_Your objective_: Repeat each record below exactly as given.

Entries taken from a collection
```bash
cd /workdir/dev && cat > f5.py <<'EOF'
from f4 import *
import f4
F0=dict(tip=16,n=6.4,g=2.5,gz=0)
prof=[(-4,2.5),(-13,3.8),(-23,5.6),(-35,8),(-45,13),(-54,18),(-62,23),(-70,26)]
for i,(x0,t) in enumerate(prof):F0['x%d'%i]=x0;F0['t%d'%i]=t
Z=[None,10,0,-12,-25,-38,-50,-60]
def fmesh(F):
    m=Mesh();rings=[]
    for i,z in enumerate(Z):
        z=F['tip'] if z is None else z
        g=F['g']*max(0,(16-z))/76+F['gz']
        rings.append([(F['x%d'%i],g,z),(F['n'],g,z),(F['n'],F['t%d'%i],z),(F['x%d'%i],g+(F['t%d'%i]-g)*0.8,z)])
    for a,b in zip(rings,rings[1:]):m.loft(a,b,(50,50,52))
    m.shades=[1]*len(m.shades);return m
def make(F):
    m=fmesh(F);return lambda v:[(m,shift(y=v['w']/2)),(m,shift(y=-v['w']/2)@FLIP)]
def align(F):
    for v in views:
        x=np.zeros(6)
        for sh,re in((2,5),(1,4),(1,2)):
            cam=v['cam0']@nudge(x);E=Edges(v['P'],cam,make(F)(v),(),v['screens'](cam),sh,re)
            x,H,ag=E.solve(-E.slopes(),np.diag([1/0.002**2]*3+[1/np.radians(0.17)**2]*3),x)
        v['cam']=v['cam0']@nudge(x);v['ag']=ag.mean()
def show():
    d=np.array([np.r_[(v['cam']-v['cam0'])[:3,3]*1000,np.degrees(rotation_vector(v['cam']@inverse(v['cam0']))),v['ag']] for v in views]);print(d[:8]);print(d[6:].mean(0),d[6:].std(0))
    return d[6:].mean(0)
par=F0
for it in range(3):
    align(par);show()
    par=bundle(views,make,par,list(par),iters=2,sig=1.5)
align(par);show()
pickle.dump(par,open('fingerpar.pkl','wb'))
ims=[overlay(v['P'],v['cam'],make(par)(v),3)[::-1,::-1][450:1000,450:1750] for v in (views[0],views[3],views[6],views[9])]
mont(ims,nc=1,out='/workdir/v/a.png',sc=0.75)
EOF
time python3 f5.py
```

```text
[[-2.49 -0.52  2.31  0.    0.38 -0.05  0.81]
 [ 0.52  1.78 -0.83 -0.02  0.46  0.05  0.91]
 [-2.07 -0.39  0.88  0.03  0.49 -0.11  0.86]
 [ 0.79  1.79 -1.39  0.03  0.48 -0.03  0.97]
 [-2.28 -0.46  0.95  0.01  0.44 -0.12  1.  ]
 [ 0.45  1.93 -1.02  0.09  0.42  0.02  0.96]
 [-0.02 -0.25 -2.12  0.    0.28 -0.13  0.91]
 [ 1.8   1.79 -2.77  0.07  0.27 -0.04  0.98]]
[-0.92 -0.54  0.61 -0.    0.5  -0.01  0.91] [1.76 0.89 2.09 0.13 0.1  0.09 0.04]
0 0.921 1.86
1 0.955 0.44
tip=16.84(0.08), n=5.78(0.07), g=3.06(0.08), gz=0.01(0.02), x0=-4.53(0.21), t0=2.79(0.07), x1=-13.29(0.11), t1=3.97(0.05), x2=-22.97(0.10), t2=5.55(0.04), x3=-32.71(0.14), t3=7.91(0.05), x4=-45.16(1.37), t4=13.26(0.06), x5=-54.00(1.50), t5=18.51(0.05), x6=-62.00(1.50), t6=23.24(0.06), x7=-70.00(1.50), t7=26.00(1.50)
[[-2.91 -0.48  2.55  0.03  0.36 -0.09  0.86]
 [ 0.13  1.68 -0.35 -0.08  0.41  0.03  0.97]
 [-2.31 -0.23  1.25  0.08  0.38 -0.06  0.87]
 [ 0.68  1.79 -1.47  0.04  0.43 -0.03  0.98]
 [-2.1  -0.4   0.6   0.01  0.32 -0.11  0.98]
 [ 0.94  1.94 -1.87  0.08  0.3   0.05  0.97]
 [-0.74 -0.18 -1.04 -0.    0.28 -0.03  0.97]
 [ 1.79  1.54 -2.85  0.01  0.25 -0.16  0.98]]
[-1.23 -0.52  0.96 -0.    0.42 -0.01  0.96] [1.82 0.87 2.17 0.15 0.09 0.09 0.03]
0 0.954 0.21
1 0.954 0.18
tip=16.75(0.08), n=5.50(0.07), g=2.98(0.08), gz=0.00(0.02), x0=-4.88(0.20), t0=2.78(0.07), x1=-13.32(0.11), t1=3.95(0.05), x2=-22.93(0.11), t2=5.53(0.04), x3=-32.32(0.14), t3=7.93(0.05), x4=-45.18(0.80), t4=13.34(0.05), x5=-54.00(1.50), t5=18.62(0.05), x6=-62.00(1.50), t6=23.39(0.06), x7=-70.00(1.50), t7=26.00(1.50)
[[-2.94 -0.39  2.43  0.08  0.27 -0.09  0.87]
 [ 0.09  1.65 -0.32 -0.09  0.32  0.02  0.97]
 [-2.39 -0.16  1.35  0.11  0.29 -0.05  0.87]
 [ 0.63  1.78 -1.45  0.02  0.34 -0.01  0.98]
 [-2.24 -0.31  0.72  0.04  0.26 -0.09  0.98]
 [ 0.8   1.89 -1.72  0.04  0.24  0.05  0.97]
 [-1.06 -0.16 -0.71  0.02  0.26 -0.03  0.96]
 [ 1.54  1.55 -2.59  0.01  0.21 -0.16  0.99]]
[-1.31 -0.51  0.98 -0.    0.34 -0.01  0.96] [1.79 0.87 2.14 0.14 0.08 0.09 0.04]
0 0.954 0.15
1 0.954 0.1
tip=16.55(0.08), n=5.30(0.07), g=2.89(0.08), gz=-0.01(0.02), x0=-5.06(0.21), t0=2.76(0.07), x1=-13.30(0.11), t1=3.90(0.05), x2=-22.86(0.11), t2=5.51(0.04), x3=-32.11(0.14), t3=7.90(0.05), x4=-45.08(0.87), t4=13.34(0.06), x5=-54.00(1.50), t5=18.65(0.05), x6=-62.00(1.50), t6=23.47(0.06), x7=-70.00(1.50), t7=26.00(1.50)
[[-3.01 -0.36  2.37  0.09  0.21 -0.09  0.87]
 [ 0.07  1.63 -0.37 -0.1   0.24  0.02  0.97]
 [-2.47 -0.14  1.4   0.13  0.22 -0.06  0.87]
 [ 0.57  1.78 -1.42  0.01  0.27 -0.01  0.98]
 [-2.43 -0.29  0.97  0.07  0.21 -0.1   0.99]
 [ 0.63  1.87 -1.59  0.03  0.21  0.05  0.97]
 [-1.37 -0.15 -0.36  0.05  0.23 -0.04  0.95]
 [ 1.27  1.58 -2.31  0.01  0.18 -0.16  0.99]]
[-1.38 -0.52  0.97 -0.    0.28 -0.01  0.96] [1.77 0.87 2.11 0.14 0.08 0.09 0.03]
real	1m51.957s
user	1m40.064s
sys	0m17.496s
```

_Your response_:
```bash
cd /workdir/dev && cat > f5.py <<'EOF'
from f4 import *
import f4
F0=dict(tip=16,n=6.4,g=2.5,gz=0)
prof=[(-4,2.5),(-13,3.8),(-23,5.6),(-35,8),(-45,13),(-54,18),(-62,23),(-70,26)]
for i,(x0,t) in enumerate(prof):F0['x%d'%i]=x0;F0['t%d'%i]=t
Z=[None,10,0,-12,-25,-38,-50,-60]
def fmesh(F):
    m=Mesh();rings=[]
    for i,z in enumerate(Z):
        z=F['tip'] if z is None else z
        g=F['g']*max(0,(16-z))/76+F['gz']
        rings.append([(F['x%d'%i],g,z),(F['n'],g,z),(F['n'],F['t%d'%i],z),(F['x%d'%i],g+(F['t%d'%i]-g)*0.8,z)])
    for a,b in zip(rings,rings[1:]):m.loft(a,b,(50,50,52))
    m.shades=[1]*len(m.shades);return m
def make(F):
    m=fmesh(F);return lambda v:[(m,shift(y=v['w']/2)),(m,shift(y=-v['w']/2)@FLIP)]
def align(F):
    for v in views:
        x=np.zeros(6)
        for sh,re in((2,5),(1,4),(1,2)):
            cam=v['cam0']@nudge(x);E=Edges(v['P'],cam,make(F)(v),(),v['screens'](cam),sh,re)
            x,H,ag=E.solve(-E.slopes(),np.diag([1/0.002**2]*3+[1/np.radians(0.17)**2]*3),x)
        v['cam']=v['cam0']@nudge(x);v['ag']=ag.mean()
def show():
    d=np.array([np.r_[(v['cam']-v['cam0'])[:3,3]*1000,np.degrees(rotation_vector(v['cam']@inverse(v['cam0']))),v['ag']] for v in views]);print(d[:8]);print(d[6:].mean(0),d[6:].std(0))
    return d[6:].mean(0)
par=F0
for it in range(3):
    align(par);show()
    par=bundle(views,make,par,list(par),iters=2,sig=1.5)
align(par);show()
pickle.dump(par,open('fingerpar.pkl','wb'))
ims=[overlay(v['P'],v['cam'],make(par)(v),3)[::-1,::-1][450:1000,450:1750] for v in (views[0],views[3],views[6],views[9])]
mont(ims,nc=1,out='/workdir/v/a.png',sc=0.75)
EOF
time python3 f5.py
```

```text
[[-2.49 -0.52  2.31  0.    0.38 -0.05  0.81]
 [ 0.52  1.78 -0.83 -0.02  0.46  0.05  0.91]
 [-2.07 -0.39  0.88  0.03  0.49 -0.11  0.86]
 [ 0.79  1.79 -1.39  0.03  0.48 -0.03  0.97]
 [-2.28 -0.46  0.95  0.01  0.44 -0.12  1.  ]
 [ 0.45  1.93 -1.02  0.09  0.42  0.02  0.96]
 [-0.02 -0.25 -2.12  0.    0.28 -0.13  0.91]
 [ 1.8   1.79 -2.77  0.07  0.27 -0.04  0.98]]
[-0.92 -0.54  0.61 -0.    0.5  -0.01  0.91] [1.76 0.89 2.09 0.13 0.1  0.09 0.04]
0 0.921 1.86
1 0.955 0.44
tip=16.84(0.08), n=5.78(0.07), g=3.06(0.08), gz=0.01(0.02), x0=-4.53(0.21), t0=2.79(0.07), x1=-13.29(0.11), t1=3.97(0.05), x2=-22.97(0.10), t2=5.55(0.04), x3=-32.71(0.14), t3=7.91(0.05), x4=-45.16(1.37), t4=13.26(0.06), x5=-54.00(1.50), t5=18.51(0.05), x6=-62.00(1.50), t6=23.24(0.06), x7=-70.00(1.50), t7=26.00(1.50)
[[-2.91 -0.48  2.55  0.03  0.36 -0.09  0.86]
 [ 0.13  1.68 -0.35 -0.08  0.41  0.03  0.97]
 [-2.31 -0.23  1.25  0.08  0.38 -0.06  0.87]
 [ 0.68  1.79 -1.47  0.04  0.43 -0.03  0.98]
 [-2.1  -0.4   0.6   0.01  0.32 -0.11  0.98]
 [ 0.94  1.94 -1.87  0.08  0.3   0.05  0.97]
 [-0.74 -0.18 -1.04 -0.    0.28 -0.03  0.97]
 [ 1.79  1.54 -2.85  0.01  0.25 -0.16  0.98]]
[-1.23 -0.52  0.96 -0.    0.42 -0.01  0.96] [1.82 0.87 2.17 0.15 0.09 0.09 0.03]
0 0.954 0.21
1 0.954 0.18
tip=16.75(0.08), n=5.50(0.07), g=2.98(0.08), gz=0.00(0.02), x0=-4.88(0.20), t0=2.78(0.07), x1=-13.32(0.11), t1=3.95(0.05), x2=-22.93(0.11), t2=5.53(0.04), x3=-32.32(0.14), t3=7.93(0.05), x4=-45.18(0.80), t4=13.34(0.05), x5=-54.00(1.50), t5=18.62(0.05), x6=-62.00(1.50), t6=23.39(0.06), x7=-70.00(1.50), t7=26.00(1.50)
[[-2.94 -0.39  2.43  0.08  0.27 -0.09  0.87]
 [ 0.09  1.65 -0.32 -0.09  0.32  0.02  0.97]
 [-2.39 -0.16  1.35  0.11  0.29 -0.05  0.87]
 [ 0.63  1.78 -1.45  0.02  0.34 -0.01  0.98]
 [-2.24 -0.31  0.72  0.04  0.26 -0.09  0.98]
 [ 0.8   1.89 -1.72  0.04  0.24  0.05  0.97]
 [-1.06 -0.16 -0.71  0.02  0.26 -0.03  0.96]
 [ 1.54  1.55 -2.59  0.01  0.21 -0.16  0.99]]
[-1.31 -0.51  0.98 -0.    0.34 -0.01  0.96] [1.79 0.87 2.14 0.14 0.08 0.09 0.04]
0 0.954 0.15
1 0.954 0.1
tip=16.55(0.08), n=5.30(0.07), g=2.89(0.08), gz=-0.01(0.02), x0=-5.06(0.21), t0=2.76(0.07), x1=-13.30(0.11), t1=3.90(0.05), x2=-22.86(0.11), t2=5.51(0.04), x3=-32.11(0.14), t3=7.90(0.05), x4=-45.08(0.87), t4=13.34(0.06), x5=-54.00(1.50), t5=18.65(0.05), x6=-62.00(1.50), t6=23.47(0.06), x7=-70.00(1.50), t7=26.00(1.50)
[[-3.01 -0.36  2.37  0.09  0.21 -0.09  0.87]
 [ 0.07  1.63 -0.37 -0.1   0.24  0.02  0.97]
 [-2.47 -0.14  1.4   0.13  0.22 -0.06  0.87]
 [ 0.57  1.78 -1.42  0.01  0.27 -0.01  0.98]
 [-2.43 -0.29  0.97  0.07  0.21 -0.1   0.99]
 [ 0.63  1.87 -1.59  0.03  0.21  0.05  0.97]
 [-1.37 -0.15 -0.36  0.05  0.23 -0.04  0.95]
 [ 1.27  1.58 -2.31  0.01  0.18 -0.16  0.99]]
[-1.38 -0.52  0.97 -0.    0.28 -0.01  0.96] [1.77 0.87 2.11 0.14 0.08 0.09 0.03]
real	1m51.957s
user	1m40.064s
sys	0m17.496s
```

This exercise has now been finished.